選挙結果に異議を唱えてもクリントン氏は起訴されず

(2023年8月27日)

2000年10月17日、セントルイスのワシントン大学で行われた3回目の最終討論会で、民主党大統領候補のアル・ゴア副大統領が見守る中、発言する共和党大統領候補のジョージ・W・ブッシュ・テキサス州知事(左)。(AP Photo/Ed Reinke)

By Susan Ferrechio – The Washington Times – Monday, August 21, 2023

 ヒラリー・クリントン氏やジョージア州知事選候補だったステイシー・エイブラムス氏、数十人に上る民主党議員たちは長年、州や連邦の選挙結果に異議を唱え、2000年以降、大統領選で共和党候補が当選するたびに阻止しようとしてきた。

 選挙結果に異議を唱えたことで起訴された民主党政治家はいない。また同党は、ドナルド・トランプ前大統領の行動と同一視されることも拒否している。たとえ下院民主党の幹部が16年大統領選でトランプ氏の勝利を承認することに反対したとしてもだ。

 トランプ氏は現在、20年大統領選でバイデン大統領の勝利を覆そうとしたことに関連し、州と連邦政府から数十の罪に問われている。ジョージア州の起訴は罪状が41件に上り、トランプ氏の元顧問や側近、盟友ら18人も対象になっている。

 容疑の中心は、バイデン氏の勝利を議会が承認するのをトランプ氏が阻止しようとしたことだ。ジョージア州フルトン郡の起訴に含まれる証拠には、選挙結果に異議を唱えるトランプ氏の数々のツイートや、ジョージア州や他の激戦州でバイデン氏が僅差で勝利したことに抵抗しようと側近や議員、選挙当局者にかけた電話が挙げられている。

 元国務長官で16年の民主党大統領候補だったクリントン氏らがトランプ氏の起訴にほくそ笑む中、共和党は起訴は全くの偽善であり、政治的動機によるものだと主張している。

 トランプ氏は共和党の大統領候補指名争いで首位を独走しており、24年11月の投票ではバイデン氏と対決する可能性が高い。本選の世論調査でも、両者は依然、拮抗している。

 「起訴は、トランプ氏の選挙が盗まれたという主張に対するものではない」。共和党のマージョリー・テイラー・グリーン下院議員(ジョージア州選出)は、X(旧ツイッター)でこう訴えた。「もしそうなら、エイブラムス氏やクリントン氏は刑務所にいるはずだ」

 クリントン氏は、16年のトランプ氏の勝利は不当だと何年も言い続けてきた。同氏は総得票数では上回ったものの、重要な激戦州で敗れたことで、獲得選挙人数でトランプ氏を下回り、大統領の座を奪われる結果となった。

 クリントン氏は敗戦後、トランプ氏がロシアの工作員やプーチン大統領と共謀して選挙に勝利したと主張した。

 この主張は、多くの批判を浴びた司法省の調査の根拠となった。司法省の調査は、トランプ氏の大統領職遂行を妨げたが、共謀の証拠は示されなかった。

 「トランプ氏は自分が不法な大統領であることを知っていると思う」。クリントン氏は19年9月、CBSニュースにこう語った。

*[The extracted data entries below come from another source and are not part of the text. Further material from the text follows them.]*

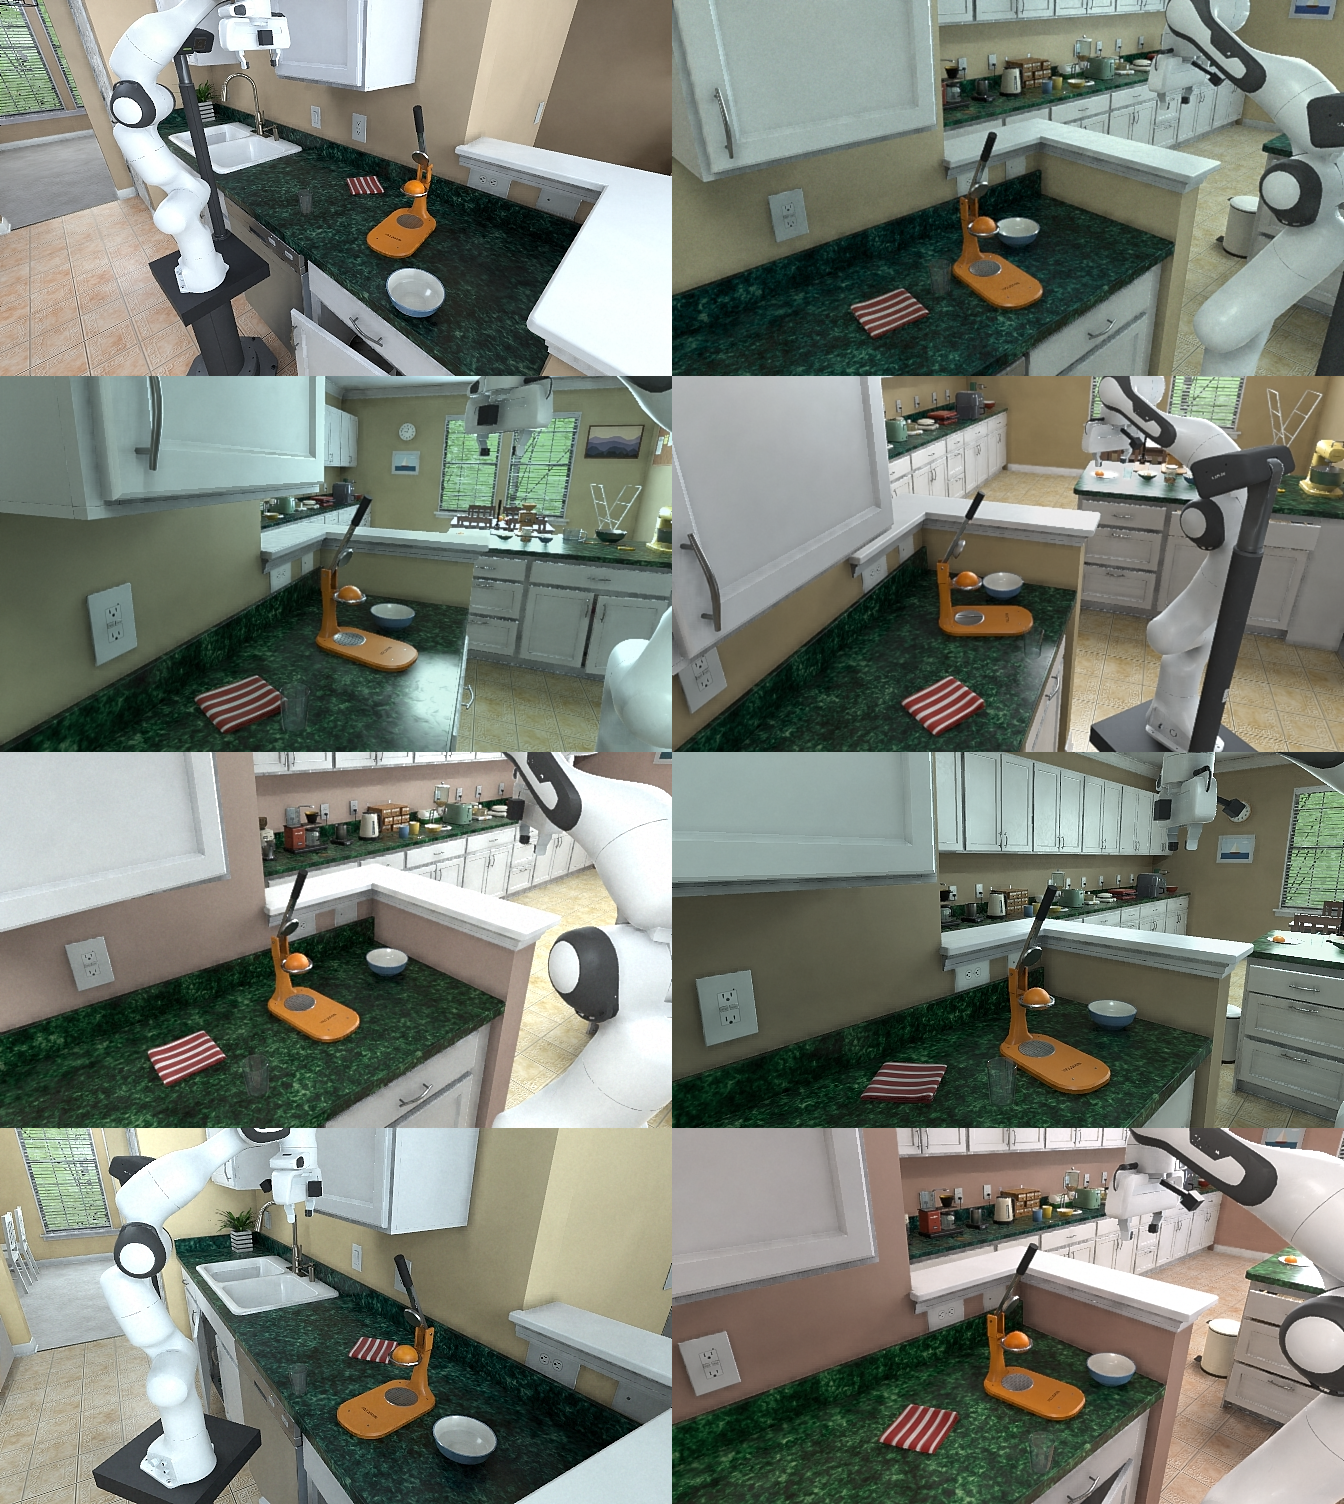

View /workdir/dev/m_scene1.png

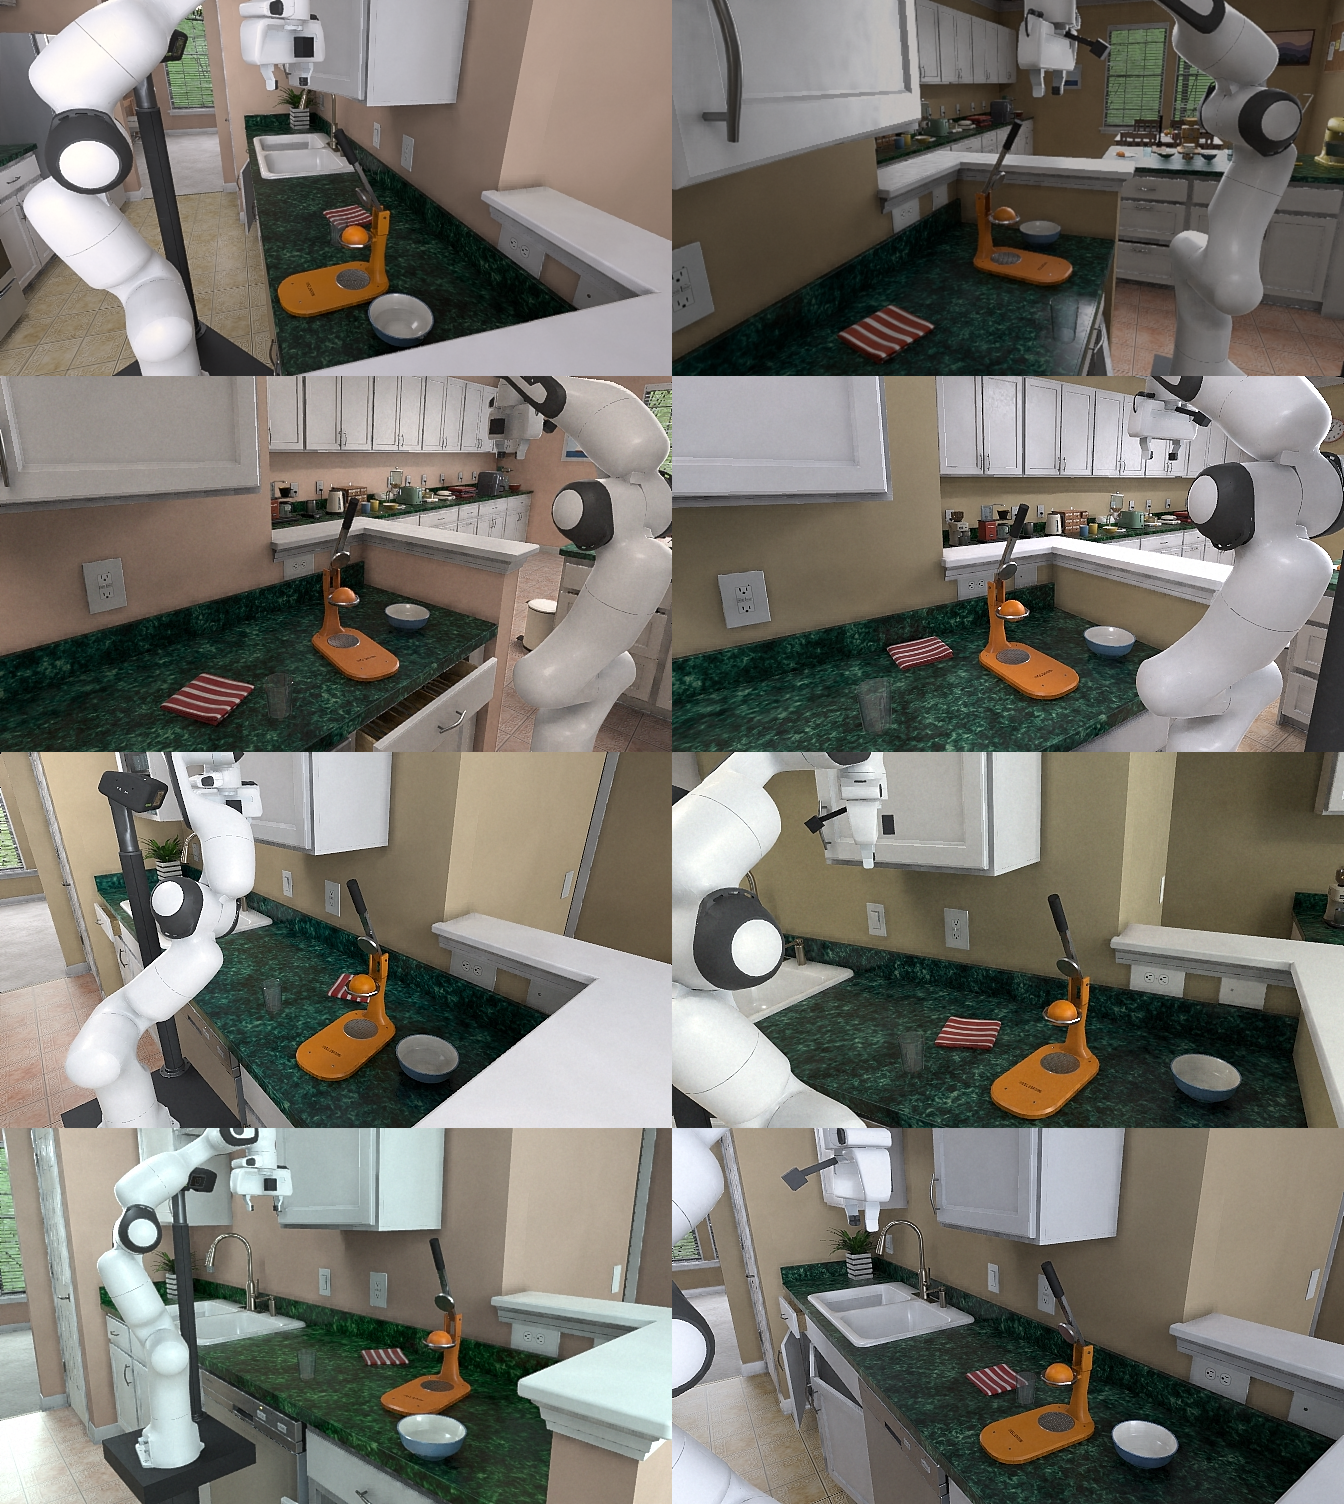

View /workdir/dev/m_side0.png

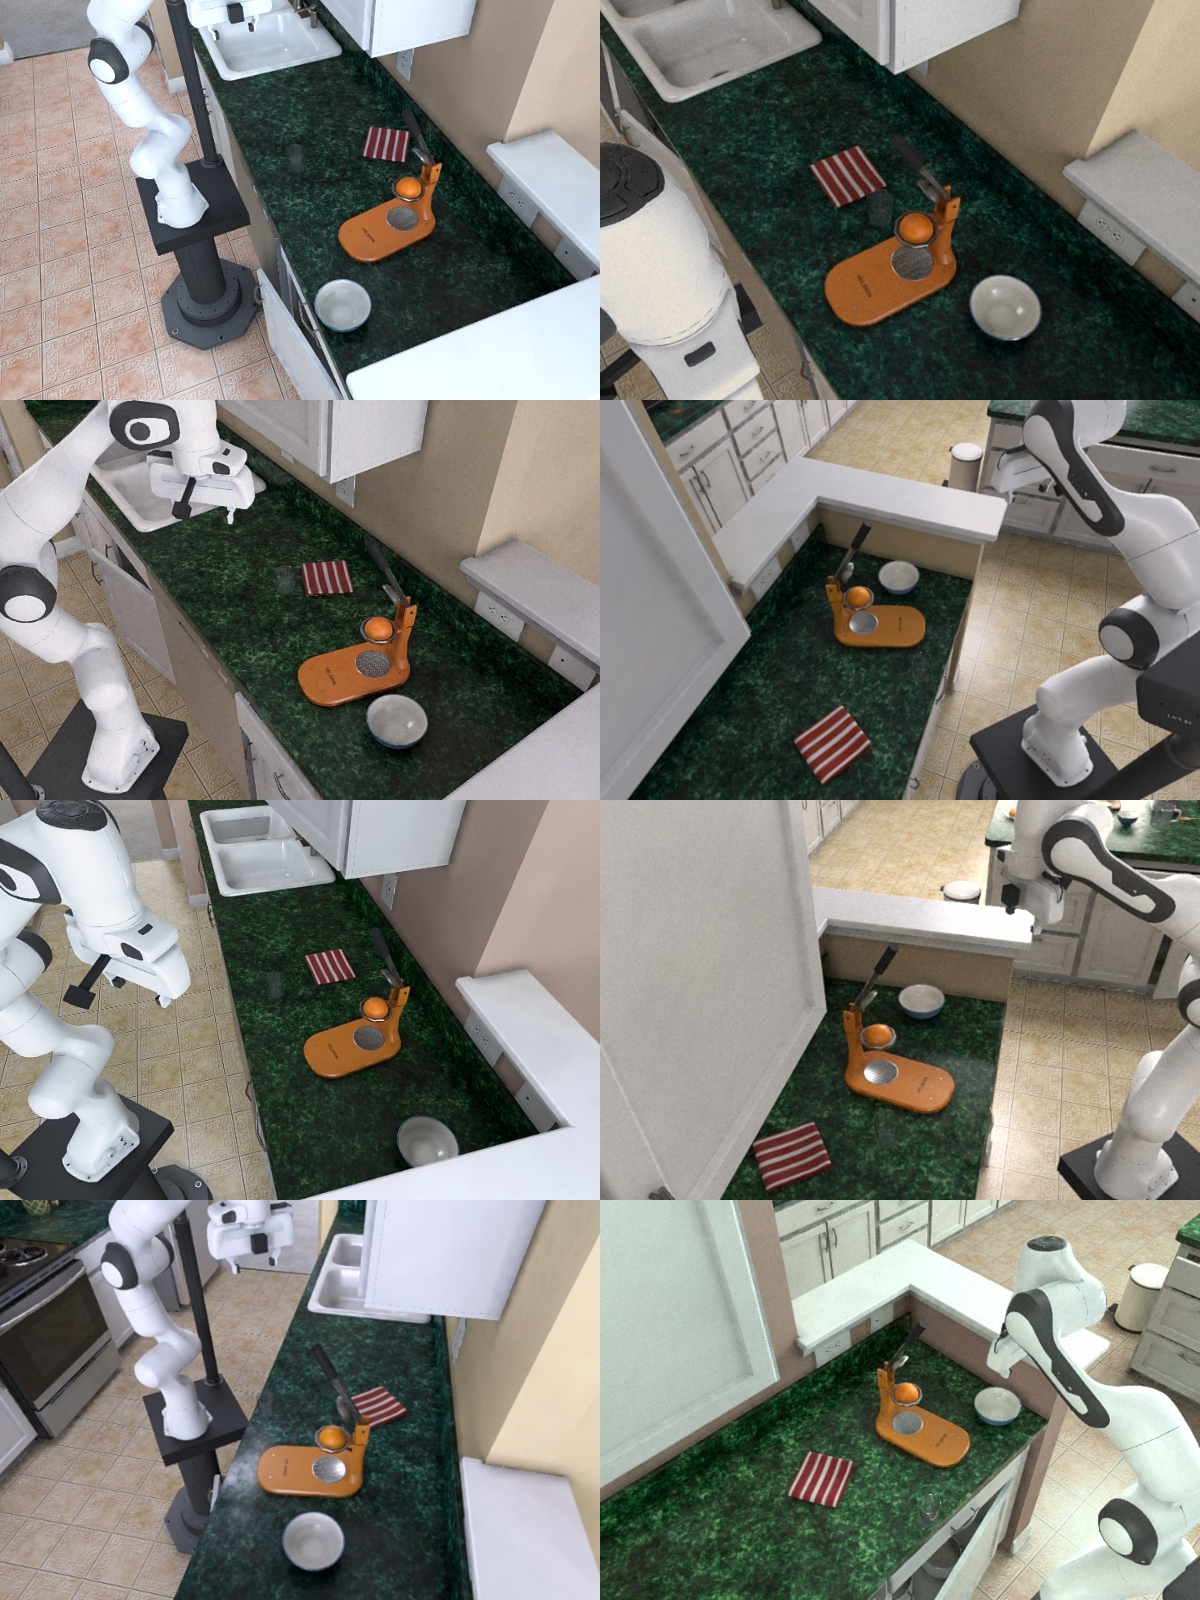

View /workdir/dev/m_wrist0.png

 クリントン氏は20年にトランプ氏が敗北するまで、その主張を続けた。

 クリントン氏は19年、大統領選に出馬する民主党候補たちに、こう警告した。「最高の選挙運動を展開し、候補者になることができても、選挙が盗まれることもある」

 クリントン氏は20年大統領選の3カ月前、民主党の大統領候補だったバイデン氏に「長引くだろうから、どんなことがあっても譲歩すべきではない」と忠告した。

 またクリントン氏は先週、MSNBCテレビの「レイチェル・マドー・ショー」で、トランプ氏に対するフルトン郡の起訴のニュースに対して大笑いした。

 「また起訴された!」と、同氏は声を上げた。